あらすじ
アルジェリアのオラン市で、ある朝、医師のリウーは鼠の死体をいくつか発見する。ついで原因不明の熱病者が続出、ペストの発生である。外部と遮断された孤立状態のなかで、必死に「悪」と闘う市民たちの姿を年代記風に淡々と描くことで、人間性を蝕む「不条理」と直面した時に示される人間の諸相や、過ぎ去ったばかりの対ナチス闘争での体験を寓意的に描き込み圧倒的共感を呼んだ長編。
(新潮社より)
感想・レビュー
ノーベル文学賞受賞者であるアルベール・カミュの著書。
長かった。気づけば一週間くらい同じ本を読んでいた気がします。
物語はペストが蔓延してロックダウンされた街の人々を医師リウーが記述するという仕掛けで、全体的に寂しく静かな作品でした。
物語に起伏があまりなく、人間が持つ普遍性と感染されて死んでいく街を淡々と描く様はフランスのレジスタンス活動を比喩しているのか。
もしペストが収束したとしても終わらない労働や失った命、生活は帰ってこない無力感。何の為に明日を生きるのか。

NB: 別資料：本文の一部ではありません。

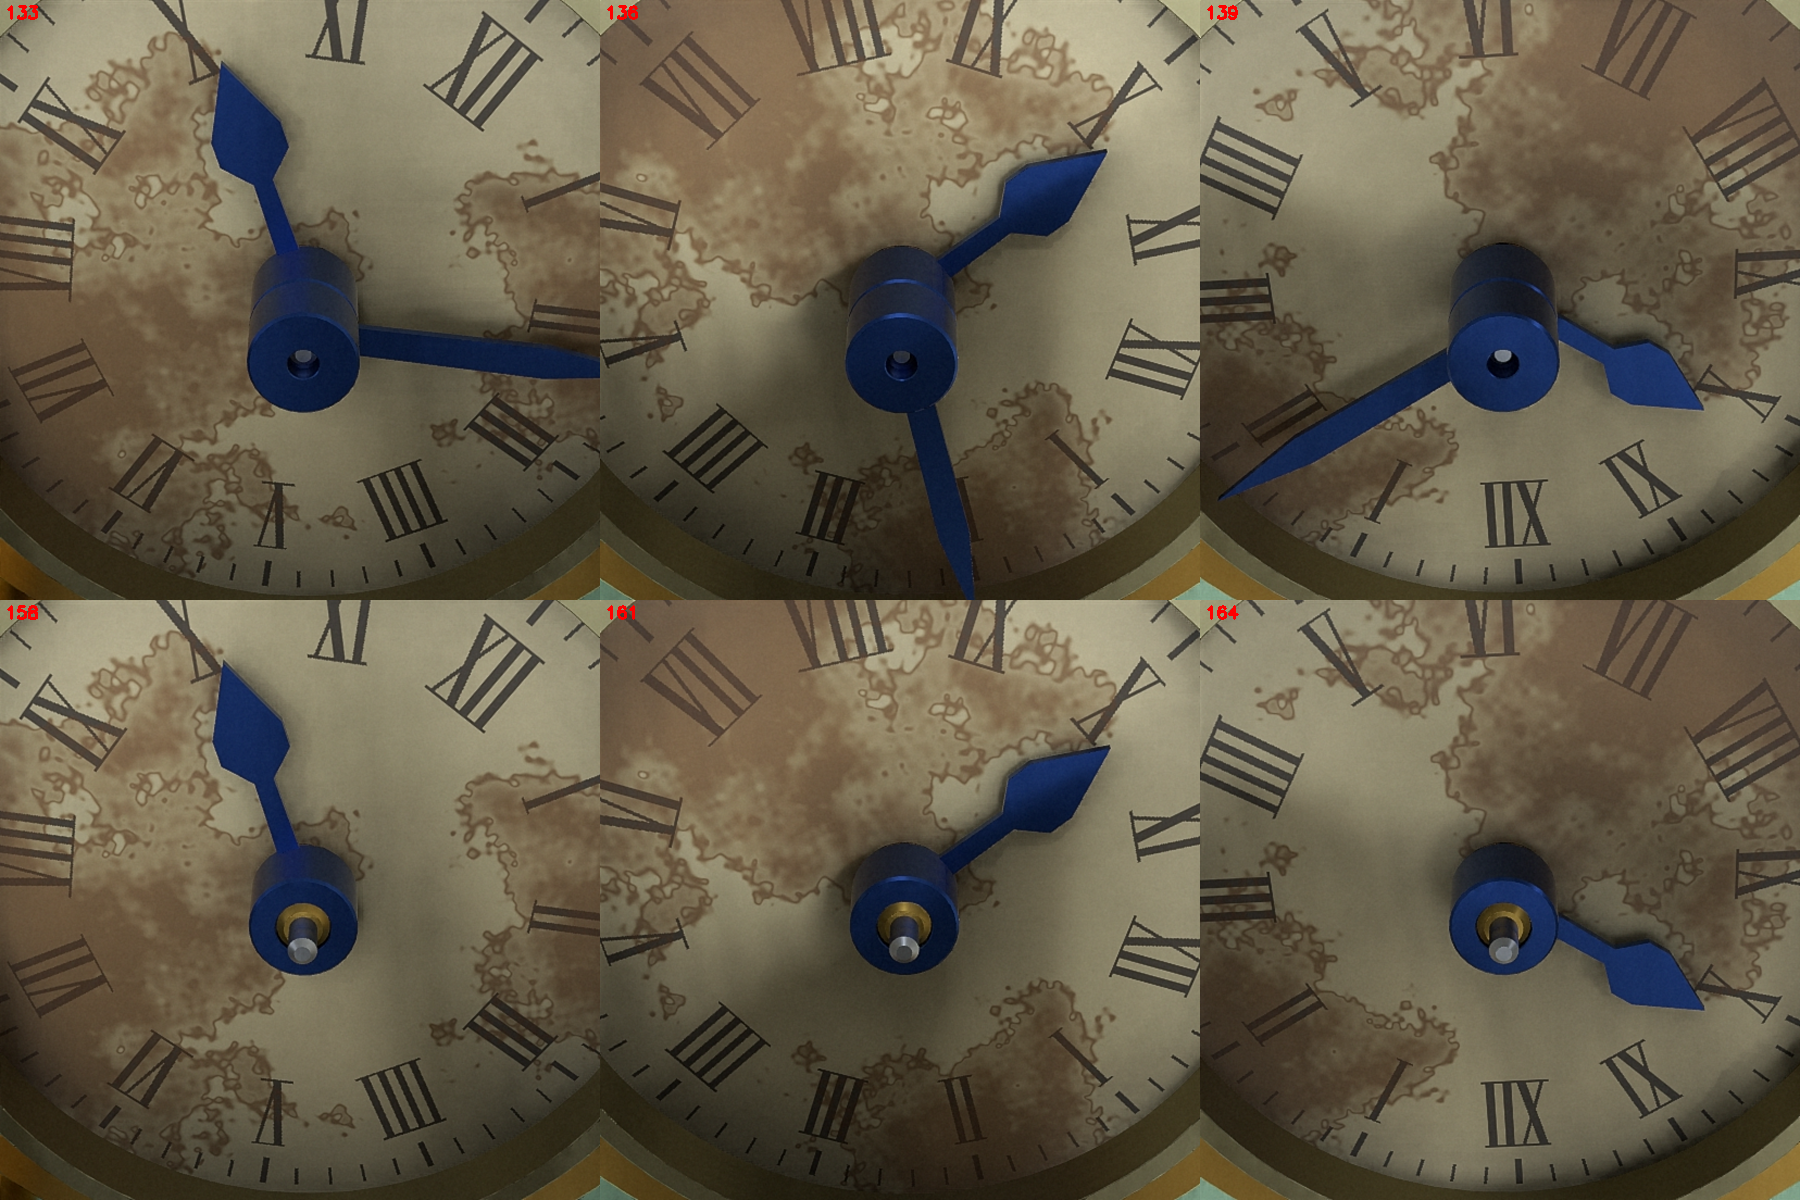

流石に時代が今とは違い過ぎるので、こんなことを言うのもあれですが現代から見れば感染症対策や文明が発展途上に感じるが、一番は情報力の差が圧倒的に段違いですね。
だけど感染症に対する終わらない恐怖や失われた日常に対面した時の心は、時代が変わってもどうやら変わらないものらしい。
不条理といえばもう一人、カフカを思い出したが、カミュは社会という規模が大きい。どちらが良いとかではありませんが。